German cooperative banks collective

The Sparda-Banks are eleven German cooperative banks which are consolidated in the Verband der Sparda-Banken e. V. (Union of Sparda-Banks). Traditionally they are specialized in the retail banking business. The eleven, legally independent banks operate according to the regional principle, which means that each bank is responsible for a set business area and accepts customers only from that area.

== History ==
The oldest Sparda-Bank was founded on 6 May 1896 as Spar- und Vorschuss-Verein der badischen Eisenbahnbeamten (Savings and Imprest Association of the Baden Railroad Officials) in Karlsruhe. Based on this model, equal cooperatives were founded in other places, which, in the spring of 1906, consolidated in the Revisionsverband der Eisenbahn-Spar- und Darlehnskassen (Revision Federation of the Railroad Savings and Loan Associations) in Kassel.

In 1969 the railroad savings banks were opened for staff of other public services and in 1974 for all employees (steady income in the salary account is expected). Since 1978 the banks uniformly call themselves Sparda-Banks.

In the center of its business activities is the standardized retail banking. Customers purchase at least one cooperative share (the amount and the maximum of available shares is determined individually by each bank in a statute) and are therefore, together with other customers, members and part owners of the bank. For the cooperative shares an annual dividend is paid (at the Sparda-Bank Süd-West currently 3%, at the Sparda-Bank Baden-Württemberg 3.5%).

==Products==
The Sparda-Banks checking account (excluding Sparda-Bank Berlin since October 1, 2017) is free of charge for members as wage, salary or retirement account. However, since 2015, Sparda-Banks charge annually different amounts for the Bankcard.

==Cooperative==
The following Sparda-Banks are consolidated in the Verband der Sparda-Banken e. V. (Union of Sparda-Banks) which as auditing association is responsible for the statutory audits according to the cooperative bill:

- Sparda-Bank Augsburg
- Sparda-Bank Baden-Württemberg (in Stuttgart, fusion with Sparda-Bank Karlsruhe)
- Sparda-Bank Berlin
- Sparda-Bank Hamburg
- Sparda-Bank Hannover
- Sparda-Bank Hessen
- Sparda-Bank Munich
- Sparda-Bank Nürnberg
- Sparda-Bank Ost Bayern (in Regensburg)
- Sparda-Bank Südwest
- Sparda-Bank West (fusion of Sparda-Banks in Essen, Wuppertal and Cologne)
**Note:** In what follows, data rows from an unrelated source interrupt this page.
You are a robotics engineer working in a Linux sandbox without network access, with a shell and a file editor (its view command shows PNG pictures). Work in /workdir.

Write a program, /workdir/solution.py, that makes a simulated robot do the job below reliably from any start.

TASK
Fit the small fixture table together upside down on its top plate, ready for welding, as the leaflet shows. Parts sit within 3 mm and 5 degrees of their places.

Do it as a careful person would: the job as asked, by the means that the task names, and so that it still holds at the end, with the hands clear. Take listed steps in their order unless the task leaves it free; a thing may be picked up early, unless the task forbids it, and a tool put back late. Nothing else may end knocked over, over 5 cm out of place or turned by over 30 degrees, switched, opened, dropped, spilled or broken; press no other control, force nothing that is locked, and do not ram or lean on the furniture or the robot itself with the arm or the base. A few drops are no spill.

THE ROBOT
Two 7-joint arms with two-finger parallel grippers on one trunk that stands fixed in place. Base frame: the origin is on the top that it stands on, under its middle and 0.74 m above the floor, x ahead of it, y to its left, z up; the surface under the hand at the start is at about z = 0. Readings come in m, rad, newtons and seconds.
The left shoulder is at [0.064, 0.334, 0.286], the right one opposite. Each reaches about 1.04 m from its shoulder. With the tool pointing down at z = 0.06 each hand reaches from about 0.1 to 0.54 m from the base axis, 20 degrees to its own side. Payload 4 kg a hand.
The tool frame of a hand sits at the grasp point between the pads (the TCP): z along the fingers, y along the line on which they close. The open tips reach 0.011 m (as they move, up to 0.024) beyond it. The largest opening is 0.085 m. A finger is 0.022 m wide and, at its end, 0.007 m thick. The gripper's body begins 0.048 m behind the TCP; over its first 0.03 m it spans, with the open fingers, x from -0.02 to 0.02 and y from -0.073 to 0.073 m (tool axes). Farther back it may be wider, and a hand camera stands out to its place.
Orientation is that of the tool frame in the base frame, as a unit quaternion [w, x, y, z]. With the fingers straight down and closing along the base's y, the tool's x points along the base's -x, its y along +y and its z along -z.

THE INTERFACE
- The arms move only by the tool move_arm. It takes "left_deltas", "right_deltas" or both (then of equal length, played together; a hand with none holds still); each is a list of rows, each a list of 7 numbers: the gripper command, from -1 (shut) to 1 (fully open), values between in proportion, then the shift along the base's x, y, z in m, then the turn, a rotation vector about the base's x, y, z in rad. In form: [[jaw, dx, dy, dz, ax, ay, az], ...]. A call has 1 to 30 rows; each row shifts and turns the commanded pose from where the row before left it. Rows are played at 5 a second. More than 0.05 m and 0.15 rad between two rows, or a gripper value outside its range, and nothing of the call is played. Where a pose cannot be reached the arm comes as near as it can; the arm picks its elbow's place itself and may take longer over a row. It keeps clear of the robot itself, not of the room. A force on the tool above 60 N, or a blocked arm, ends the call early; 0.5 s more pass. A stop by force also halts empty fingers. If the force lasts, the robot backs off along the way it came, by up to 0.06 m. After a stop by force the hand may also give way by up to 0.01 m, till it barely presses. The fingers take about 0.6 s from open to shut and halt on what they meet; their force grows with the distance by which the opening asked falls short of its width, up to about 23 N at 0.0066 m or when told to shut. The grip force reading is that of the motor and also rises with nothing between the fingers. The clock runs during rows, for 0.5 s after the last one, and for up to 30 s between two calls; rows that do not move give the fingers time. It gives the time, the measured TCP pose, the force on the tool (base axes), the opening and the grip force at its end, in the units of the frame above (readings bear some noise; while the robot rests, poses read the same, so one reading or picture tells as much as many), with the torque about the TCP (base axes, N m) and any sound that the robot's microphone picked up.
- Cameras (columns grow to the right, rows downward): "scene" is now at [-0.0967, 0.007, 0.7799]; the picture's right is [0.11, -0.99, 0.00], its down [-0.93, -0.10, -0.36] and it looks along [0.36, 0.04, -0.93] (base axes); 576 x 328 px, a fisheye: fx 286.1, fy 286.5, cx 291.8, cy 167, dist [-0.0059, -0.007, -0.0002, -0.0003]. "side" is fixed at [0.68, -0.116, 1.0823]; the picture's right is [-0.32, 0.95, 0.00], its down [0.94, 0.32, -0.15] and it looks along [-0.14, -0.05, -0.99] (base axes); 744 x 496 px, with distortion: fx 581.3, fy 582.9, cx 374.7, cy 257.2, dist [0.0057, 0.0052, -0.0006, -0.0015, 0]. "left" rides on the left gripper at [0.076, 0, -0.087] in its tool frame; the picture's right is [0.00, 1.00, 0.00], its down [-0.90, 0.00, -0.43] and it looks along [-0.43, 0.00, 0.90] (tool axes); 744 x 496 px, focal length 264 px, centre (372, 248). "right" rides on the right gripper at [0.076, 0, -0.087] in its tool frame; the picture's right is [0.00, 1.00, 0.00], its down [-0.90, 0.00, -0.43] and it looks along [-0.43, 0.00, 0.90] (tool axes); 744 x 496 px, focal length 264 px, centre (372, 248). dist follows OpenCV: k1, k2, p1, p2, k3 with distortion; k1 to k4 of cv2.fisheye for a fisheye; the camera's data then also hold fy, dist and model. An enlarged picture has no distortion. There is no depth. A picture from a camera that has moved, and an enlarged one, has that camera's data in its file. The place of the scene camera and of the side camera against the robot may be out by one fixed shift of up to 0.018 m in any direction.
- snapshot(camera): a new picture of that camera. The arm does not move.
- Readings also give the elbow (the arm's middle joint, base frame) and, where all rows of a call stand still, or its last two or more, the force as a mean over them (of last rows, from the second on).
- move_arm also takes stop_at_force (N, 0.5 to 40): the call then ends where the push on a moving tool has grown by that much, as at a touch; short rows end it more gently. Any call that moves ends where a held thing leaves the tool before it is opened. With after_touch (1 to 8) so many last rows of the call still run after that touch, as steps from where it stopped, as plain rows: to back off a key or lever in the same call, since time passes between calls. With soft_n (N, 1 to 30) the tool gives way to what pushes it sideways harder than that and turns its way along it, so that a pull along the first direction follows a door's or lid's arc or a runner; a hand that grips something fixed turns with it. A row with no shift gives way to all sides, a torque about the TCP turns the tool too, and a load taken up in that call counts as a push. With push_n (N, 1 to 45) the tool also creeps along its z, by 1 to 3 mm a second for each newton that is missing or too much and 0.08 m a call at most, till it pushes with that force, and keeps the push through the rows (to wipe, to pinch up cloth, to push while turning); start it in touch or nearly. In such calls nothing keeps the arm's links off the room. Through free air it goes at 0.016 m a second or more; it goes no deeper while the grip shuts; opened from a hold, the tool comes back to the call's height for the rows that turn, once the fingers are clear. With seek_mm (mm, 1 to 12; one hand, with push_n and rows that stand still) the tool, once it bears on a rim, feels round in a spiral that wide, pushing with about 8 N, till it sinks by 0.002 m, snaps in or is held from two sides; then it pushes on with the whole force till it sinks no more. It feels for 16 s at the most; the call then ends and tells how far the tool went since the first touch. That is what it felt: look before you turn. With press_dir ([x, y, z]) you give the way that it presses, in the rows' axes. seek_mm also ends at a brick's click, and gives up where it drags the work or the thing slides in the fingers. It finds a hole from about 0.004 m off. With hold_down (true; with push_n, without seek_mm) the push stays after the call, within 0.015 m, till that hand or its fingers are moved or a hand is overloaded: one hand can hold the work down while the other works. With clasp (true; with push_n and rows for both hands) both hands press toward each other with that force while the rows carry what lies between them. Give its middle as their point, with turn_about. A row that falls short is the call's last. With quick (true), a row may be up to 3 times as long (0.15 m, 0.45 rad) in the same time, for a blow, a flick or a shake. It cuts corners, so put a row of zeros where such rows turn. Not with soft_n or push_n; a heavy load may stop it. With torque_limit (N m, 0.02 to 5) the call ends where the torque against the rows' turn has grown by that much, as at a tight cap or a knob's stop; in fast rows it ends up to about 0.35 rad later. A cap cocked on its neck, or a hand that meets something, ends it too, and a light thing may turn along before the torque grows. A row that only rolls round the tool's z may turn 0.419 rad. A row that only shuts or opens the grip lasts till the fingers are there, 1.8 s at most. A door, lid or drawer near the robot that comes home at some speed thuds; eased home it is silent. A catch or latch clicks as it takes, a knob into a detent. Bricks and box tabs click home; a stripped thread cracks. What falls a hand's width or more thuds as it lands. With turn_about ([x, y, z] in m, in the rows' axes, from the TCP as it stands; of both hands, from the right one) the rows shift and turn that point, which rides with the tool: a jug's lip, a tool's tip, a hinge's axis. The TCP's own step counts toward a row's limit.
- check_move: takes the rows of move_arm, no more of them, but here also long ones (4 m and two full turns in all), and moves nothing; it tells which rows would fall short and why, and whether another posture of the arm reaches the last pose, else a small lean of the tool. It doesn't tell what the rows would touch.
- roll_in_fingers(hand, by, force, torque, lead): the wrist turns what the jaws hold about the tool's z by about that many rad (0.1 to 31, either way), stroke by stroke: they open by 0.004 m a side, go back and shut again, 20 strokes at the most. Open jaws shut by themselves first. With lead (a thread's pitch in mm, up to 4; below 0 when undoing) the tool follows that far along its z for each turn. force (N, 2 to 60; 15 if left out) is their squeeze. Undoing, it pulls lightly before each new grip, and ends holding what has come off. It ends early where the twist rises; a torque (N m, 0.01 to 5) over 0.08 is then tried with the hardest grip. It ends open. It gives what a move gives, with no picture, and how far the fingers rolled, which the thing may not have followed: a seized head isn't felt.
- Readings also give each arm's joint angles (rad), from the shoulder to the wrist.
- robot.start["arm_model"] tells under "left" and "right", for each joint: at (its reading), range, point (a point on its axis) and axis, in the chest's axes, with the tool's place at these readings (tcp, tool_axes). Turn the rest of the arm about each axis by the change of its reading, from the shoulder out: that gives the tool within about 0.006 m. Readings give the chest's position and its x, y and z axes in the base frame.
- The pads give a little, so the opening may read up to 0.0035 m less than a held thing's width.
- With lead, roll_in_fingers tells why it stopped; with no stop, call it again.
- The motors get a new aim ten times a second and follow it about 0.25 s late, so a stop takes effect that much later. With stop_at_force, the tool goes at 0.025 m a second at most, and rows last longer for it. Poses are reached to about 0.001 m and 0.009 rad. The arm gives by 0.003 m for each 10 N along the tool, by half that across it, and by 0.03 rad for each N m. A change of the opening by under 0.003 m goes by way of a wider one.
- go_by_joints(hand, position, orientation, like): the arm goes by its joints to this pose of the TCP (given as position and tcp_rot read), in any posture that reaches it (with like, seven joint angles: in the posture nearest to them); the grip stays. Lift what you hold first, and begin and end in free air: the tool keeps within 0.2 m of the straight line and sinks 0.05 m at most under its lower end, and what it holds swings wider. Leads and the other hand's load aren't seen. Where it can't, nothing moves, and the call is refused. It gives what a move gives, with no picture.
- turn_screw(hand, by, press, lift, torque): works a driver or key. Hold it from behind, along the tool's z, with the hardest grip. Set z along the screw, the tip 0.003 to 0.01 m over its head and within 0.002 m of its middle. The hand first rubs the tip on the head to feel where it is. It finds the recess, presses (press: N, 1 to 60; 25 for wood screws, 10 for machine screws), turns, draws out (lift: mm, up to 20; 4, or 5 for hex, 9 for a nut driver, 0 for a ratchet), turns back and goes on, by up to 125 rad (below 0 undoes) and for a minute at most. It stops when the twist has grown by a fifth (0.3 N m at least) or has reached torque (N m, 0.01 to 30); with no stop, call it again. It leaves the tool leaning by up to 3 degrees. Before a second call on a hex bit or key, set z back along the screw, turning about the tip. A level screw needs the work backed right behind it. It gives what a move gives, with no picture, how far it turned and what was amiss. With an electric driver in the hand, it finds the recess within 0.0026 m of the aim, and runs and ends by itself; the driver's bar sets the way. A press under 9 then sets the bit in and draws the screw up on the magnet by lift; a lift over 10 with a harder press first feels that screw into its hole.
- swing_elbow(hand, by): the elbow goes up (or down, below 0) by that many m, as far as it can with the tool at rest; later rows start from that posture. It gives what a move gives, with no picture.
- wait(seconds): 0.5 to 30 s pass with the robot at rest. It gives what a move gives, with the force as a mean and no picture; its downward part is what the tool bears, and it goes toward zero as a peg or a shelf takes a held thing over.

Sparda-Banks are members in the National Association of German Cooperative Banks (BVR) and its protection scheme. Sparda-Banks are together with other banks part of CashPool. A few Sparda-Banks have agreements for a free of charge cash withdrawal at Postbank ATMs.

==Business figures==
In sum the total assets of all Sparda-Banks was 68.9 billion euros in 2016. At the end of 2016 the number of all members of Sparda-Banks was 3.6 million.